I recently moved to a new country for my first job after college. When I got here, I was hit by the biggest wave of isolation I’ve ever felt. The people here are nice and my living arrangements are set and my job looks great, but I couldn't shake the feeling of not belonging here. I miss my family and friends tremendously. When I was with them though, I enjoyed their company and felt at ease, but I still often preferred to read a book away from everyone or got bored of taking so many pictures with them. Why do I feel so strongly that I’d rather be back there, living at home with them, much more than I’d prefer to work or be by myself? I know that wouldn't make me happy long-term, but I still feel very lonely and homesick.
I’ve met a lot of people here, too. I can message any of them right now to hang out, and they would probably say yes and it would probably make me feel better, but I don't think that's right. I don't want to reach for someone else to fix my loneliness. I don't typically feel this lonely when I’m on my own, so I want to figure out what's so different now. I have a hunch I’m misinterpreting something basic, that I’m not understanding on a gut level something I logically know to be true.
Loneliness means I’m not connecting much with other people. Whenever I was talking to the people I met, sometimes even for more than an hour, I’ve felt pretty happy. I don't think that happiness comes from me not being lonely anymore; rather, it comes from me being too busy or caught up in thinking about the conversation that I don't have time to let my loneliness fester. I’m distracted by the conversation.

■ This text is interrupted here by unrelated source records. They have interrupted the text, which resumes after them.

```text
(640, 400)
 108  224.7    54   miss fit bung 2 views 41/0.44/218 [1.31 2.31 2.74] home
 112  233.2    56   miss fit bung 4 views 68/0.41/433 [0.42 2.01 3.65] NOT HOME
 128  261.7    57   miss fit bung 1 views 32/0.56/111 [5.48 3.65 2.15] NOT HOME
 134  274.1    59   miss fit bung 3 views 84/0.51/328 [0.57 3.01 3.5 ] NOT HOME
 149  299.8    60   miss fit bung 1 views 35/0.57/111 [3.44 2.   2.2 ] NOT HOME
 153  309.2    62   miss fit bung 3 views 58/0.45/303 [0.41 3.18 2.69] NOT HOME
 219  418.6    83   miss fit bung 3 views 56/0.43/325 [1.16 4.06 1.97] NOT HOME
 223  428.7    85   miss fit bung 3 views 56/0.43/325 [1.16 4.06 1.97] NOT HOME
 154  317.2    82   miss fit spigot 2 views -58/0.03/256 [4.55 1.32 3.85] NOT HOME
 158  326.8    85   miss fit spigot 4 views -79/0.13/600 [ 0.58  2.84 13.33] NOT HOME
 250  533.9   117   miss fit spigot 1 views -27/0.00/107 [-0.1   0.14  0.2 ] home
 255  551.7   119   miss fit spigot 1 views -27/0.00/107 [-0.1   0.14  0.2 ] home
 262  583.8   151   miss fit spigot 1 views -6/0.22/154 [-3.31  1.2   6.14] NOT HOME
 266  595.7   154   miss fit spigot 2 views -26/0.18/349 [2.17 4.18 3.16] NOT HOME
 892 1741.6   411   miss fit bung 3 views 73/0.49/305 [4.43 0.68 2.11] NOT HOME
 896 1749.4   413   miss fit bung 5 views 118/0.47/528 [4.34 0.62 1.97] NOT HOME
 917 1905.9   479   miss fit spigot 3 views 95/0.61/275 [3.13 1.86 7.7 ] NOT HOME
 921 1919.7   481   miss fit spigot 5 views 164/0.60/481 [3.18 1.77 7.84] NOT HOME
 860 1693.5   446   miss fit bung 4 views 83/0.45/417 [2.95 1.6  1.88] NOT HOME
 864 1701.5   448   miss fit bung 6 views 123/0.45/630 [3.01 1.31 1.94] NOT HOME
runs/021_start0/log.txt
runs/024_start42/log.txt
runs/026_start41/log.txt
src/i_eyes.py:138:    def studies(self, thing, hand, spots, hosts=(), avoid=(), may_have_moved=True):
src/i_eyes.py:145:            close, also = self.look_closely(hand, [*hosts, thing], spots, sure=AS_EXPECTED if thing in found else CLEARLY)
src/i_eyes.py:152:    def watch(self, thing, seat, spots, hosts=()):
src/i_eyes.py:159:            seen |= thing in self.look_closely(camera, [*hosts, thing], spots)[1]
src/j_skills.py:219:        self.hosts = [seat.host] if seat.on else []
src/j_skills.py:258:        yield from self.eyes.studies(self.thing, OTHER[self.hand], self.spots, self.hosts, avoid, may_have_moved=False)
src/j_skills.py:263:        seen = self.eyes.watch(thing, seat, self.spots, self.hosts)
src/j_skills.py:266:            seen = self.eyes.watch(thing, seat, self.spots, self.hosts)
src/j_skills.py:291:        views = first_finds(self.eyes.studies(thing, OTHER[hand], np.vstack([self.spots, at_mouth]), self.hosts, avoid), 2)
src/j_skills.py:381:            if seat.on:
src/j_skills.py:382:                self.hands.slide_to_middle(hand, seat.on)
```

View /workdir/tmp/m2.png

Afterward, I always feel like the conversation wasn't that great. Like it was superficial and the person didn't like me and the person doesn't really have much in common with me and I don't see them as a potential close friend. What's funny is that I almost never have very deep or insightful conversations with my family or friends! Why am I setting the bar so high for the people I’ve just met? (I think I’m close to the problem now.) Loneliness isn't just about being with or talking to people; it's about connecting with them. I haven't let myself appreciate how connected I’ve gotten to people here. I even had a long, very insightful conversation with someone who's very much like me. We both seemed to like talking to each other. And yet, I noticed that since that conversation, I’ve sort of written him off as not interesting and not that fun.
I think part of the reason I’m getting a bad taste in my mouth after talking to people I don't know one-on-one is that I’m trying too hard. Trying too hard to figure out what kind of person they think is interesting. Trying too hard to avoid awkward silences. Trying too hard to laugh at the right times and keep the conversation at a fun pace. Hm. Actually, I don't know if that's really the reason. It doesn't quite feel right.
Let me try zooming out to how I used to be with other people. Back home and in college, I was really happy when working on a tough problem or going on a walk. I would have small conversations with people living near me (my parents and sister at home, people in my dorm at college), but I only went out to hang out with people about once a week. I remember before college classes started, I was pretty busy but if I think about it now, I can imagine that if I wasn't so busy I probably would have felt pretty lonely. Has it always been "busyness" that kept me from feeling lonely when I'm in a new environment? When I think of my parents, they rarely see other people. They like to come home after work and get back to their normal routine (cleaning, watching the news, playing with the dog, praying). Maybe that's it all along.
This isn't an answer I’m happy with. If I suddenly had nothing to do, I don't want to be crushed by loneliness. Knowing this, I might try to find things to do just to keep myself from feeling lonely. I wish I could feel more connected to the people I already know.
One perspective shift that might be useful is to think of the calls to friends and family back home or around the world as a privilege instead of feeling terrible that I can't be with them. Be grateful that phones exist and they're free and willing to talk to me. That they're giving up some of their infinitely valuable time to talk to me. Wow, how incredibly lucky I am!
Another perspective shift that won't be so easy is to think of myself as more connected to people, in general. I logically believe very strongly that human lives are unbelievably important and precious, that we're all capable of immense depth of emotion and experience, that making people's experience of consciousness better is a terminal goal. In HPMOR, Harry seems very connected with humanity as a whole even though he doesn't talk to the other children all that much. He has a very clear picture of humanity's potential and value, and he draws a lot of strength from holding onto the picture. I also want to do that.
Even after a full day of being with and talking with people at work, on the walk to buy groceries and home, I felt the same dull constant pang of loneliness. Something's wrong. I still think I'm mostly distracted when I'm with other people, and once that distraction goes away I can notice the loneliness again. I'm the most free I've ever been and also the most crippled by loneliness I've ever been. I need to spend more time solving this. I'll start with meditation.
Another thing. Whenever I have to do something new or not something I would do on automatic, I become less confident, and I feel more of a "that's it, I'm inevitably going to fail to do this eventually and die." I mean for the simplest things, like remembering to tear up papers with my personal information and put them in compost. Or asking a shop attendant who only speaks German where the salt is instead of just not buying some. Or buying groceries I don't usually buy to try them out. I wish those things out of my comfort zone excited me, gave me more fuel, made me appreciate my life more here. But they do the opposite.